Posted at 12:49 PM, May 08, 2017
and last updated 2017-05-08 12:58:49-04

CINCINNATI -- In order for the early bird to get the worm in Cincinnati, they’re likely rolling into work before 7:57 a.m. on any given day.

That's the median time that workers in the Queen City arrive on the job as calculated by Nate Silver, the statistician founder and editor in chief of FiveThirtyEight. Silver recently used Census Bureau data collected through the American Community Survey to determine the median start time of each American metro area's work day.

The Queen City falls in the same ballpark as other Midwestern cities’ median start times. Columbus is at 7:59 a.m. and Cleveland is at 8 a.m., but Indianapolis ekes out a slim margin over us at 7:54 a.m. Cincinnati is also just off the national median start time of 7:55 a.m.

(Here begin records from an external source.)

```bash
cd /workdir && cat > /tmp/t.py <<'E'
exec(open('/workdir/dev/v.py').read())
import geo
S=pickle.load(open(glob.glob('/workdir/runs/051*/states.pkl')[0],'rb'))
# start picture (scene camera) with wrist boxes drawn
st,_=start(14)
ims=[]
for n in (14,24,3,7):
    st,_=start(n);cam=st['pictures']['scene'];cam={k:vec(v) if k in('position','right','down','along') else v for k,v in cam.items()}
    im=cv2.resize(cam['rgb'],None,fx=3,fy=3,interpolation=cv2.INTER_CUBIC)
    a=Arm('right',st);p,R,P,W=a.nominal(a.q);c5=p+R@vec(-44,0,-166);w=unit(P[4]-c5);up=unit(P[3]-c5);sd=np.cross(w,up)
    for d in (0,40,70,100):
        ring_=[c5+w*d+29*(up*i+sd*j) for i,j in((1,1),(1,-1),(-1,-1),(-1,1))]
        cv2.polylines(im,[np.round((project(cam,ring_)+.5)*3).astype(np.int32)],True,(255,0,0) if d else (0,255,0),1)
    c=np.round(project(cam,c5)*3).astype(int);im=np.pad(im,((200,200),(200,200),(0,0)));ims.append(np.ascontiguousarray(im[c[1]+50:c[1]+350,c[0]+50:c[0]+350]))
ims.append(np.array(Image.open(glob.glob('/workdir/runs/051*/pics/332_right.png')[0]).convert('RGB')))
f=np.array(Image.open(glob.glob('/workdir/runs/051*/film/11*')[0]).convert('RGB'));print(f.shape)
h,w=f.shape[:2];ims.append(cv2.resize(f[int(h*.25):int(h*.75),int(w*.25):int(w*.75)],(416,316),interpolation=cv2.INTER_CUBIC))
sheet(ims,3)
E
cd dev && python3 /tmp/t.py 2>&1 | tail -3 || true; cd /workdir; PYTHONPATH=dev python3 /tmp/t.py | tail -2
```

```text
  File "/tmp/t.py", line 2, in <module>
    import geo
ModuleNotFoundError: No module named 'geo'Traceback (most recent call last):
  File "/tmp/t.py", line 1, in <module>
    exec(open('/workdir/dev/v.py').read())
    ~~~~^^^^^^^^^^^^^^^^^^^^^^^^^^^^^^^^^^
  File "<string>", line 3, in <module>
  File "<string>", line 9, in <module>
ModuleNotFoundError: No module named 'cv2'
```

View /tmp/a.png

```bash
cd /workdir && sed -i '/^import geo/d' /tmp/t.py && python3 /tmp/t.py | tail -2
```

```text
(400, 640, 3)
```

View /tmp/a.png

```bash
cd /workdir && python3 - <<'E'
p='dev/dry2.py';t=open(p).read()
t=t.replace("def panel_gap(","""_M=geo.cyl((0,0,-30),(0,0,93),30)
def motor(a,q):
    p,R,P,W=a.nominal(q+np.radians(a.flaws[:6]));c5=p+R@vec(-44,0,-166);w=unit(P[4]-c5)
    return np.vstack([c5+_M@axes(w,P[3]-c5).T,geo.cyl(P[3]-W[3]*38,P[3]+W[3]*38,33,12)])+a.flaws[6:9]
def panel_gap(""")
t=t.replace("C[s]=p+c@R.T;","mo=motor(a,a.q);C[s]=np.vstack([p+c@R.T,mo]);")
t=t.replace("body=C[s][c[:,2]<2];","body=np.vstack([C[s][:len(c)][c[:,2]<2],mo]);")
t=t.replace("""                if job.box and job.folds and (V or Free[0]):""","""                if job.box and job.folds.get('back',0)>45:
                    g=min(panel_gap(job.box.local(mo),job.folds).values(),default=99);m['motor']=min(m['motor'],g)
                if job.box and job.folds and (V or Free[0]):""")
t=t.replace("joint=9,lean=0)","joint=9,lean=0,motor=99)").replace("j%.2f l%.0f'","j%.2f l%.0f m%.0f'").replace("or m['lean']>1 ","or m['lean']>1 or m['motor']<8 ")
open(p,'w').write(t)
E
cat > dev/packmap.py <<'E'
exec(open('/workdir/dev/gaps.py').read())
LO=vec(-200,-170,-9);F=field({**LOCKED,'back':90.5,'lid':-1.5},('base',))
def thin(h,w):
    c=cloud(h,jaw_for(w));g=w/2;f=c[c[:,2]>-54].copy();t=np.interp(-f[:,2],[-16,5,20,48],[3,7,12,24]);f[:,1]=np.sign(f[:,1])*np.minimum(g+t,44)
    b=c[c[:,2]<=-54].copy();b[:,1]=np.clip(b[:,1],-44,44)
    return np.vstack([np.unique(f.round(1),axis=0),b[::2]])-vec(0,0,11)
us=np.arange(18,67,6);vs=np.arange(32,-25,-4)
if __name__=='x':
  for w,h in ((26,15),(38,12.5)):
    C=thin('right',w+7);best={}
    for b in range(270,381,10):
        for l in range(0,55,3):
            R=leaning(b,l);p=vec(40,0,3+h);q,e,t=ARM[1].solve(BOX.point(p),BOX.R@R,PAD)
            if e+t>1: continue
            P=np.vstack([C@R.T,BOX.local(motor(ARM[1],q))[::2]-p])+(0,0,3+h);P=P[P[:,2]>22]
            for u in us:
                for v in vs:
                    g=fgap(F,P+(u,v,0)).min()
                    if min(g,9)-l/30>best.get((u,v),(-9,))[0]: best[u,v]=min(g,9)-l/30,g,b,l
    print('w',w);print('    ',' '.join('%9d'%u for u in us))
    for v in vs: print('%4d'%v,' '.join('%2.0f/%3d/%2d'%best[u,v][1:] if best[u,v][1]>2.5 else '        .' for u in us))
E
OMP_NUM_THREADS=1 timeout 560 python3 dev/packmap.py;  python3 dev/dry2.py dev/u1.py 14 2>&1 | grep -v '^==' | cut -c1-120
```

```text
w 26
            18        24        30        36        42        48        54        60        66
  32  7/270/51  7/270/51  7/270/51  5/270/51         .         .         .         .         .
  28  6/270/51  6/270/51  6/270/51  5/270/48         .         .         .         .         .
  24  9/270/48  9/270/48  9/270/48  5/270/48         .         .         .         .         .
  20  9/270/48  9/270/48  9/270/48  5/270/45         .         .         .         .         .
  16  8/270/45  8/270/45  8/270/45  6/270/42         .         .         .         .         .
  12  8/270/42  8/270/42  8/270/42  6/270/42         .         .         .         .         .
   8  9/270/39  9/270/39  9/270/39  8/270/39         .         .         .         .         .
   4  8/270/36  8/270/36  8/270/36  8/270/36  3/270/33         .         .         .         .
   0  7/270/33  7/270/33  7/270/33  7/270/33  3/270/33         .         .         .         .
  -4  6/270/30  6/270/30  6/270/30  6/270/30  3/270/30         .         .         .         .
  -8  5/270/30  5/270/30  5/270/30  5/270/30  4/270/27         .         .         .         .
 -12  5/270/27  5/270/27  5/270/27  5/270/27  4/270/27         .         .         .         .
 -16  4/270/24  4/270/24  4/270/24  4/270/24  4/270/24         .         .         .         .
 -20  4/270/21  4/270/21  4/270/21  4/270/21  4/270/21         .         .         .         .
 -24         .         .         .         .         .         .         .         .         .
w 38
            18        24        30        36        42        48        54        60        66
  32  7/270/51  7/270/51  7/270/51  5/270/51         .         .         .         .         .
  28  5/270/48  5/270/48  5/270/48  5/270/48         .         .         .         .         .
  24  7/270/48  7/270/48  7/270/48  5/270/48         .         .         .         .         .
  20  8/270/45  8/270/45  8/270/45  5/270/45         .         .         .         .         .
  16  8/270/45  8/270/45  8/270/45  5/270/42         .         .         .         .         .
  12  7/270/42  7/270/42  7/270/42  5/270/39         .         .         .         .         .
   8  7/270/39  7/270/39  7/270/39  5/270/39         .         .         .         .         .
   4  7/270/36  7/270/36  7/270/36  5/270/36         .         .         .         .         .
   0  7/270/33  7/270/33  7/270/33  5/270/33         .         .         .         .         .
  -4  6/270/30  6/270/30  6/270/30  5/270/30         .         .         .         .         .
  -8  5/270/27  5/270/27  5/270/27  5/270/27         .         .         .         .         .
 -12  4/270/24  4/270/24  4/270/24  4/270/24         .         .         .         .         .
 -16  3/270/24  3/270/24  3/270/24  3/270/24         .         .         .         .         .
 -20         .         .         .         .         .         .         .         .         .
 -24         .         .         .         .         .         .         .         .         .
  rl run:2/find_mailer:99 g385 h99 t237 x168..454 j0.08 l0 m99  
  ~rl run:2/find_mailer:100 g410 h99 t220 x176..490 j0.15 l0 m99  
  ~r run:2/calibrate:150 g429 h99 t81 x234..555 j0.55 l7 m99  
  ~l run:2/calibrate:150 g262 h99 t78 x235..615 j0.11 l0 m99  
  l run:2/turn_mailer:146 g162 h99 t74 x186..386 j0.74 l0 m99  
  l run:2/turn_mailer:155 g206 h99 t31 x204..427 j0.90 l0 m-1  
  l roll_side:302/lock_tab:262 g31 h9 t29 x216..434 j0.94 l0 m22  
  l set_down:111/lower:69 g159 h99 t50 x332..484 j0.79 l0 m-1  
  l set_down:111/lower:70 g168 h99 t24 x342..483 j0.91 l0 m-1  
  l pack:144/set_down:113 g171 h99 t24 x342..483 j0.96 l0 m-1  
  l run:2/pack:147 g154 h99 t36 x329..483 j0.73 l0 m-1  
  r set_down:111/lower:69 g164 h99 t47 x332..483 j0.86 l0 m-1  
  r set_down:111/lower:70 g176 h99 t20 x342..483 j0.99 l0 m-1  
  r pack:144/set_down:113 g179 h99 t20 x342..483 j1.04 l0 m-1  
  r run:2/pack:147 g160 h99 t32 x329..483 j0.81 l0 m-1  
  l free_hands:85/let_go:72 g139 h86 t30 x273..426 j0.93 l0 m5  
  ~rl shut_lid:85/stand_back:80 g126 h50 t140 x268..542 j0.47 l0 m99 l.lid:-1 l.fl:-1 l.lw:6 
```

Hinesville, Georgia, boasts the honor of America’s earliest work start time, with the median worker getting to the office at 7:01 a.m. Silver hypothesizes that the military presence of Fort Stewart and the Army’s Third Infantry Division could be to blame.

New York City holds true to its moniker as the city that never sleeps with the latest median start time for work: 8:24 a.m.

Examine Silver’s full findings and fancy charts at the website here.

Remember seventh-grade math class? The median is the middle point of a number set as opposed to the average, which is the sum of all the numbers divided by how many numbers are in the set.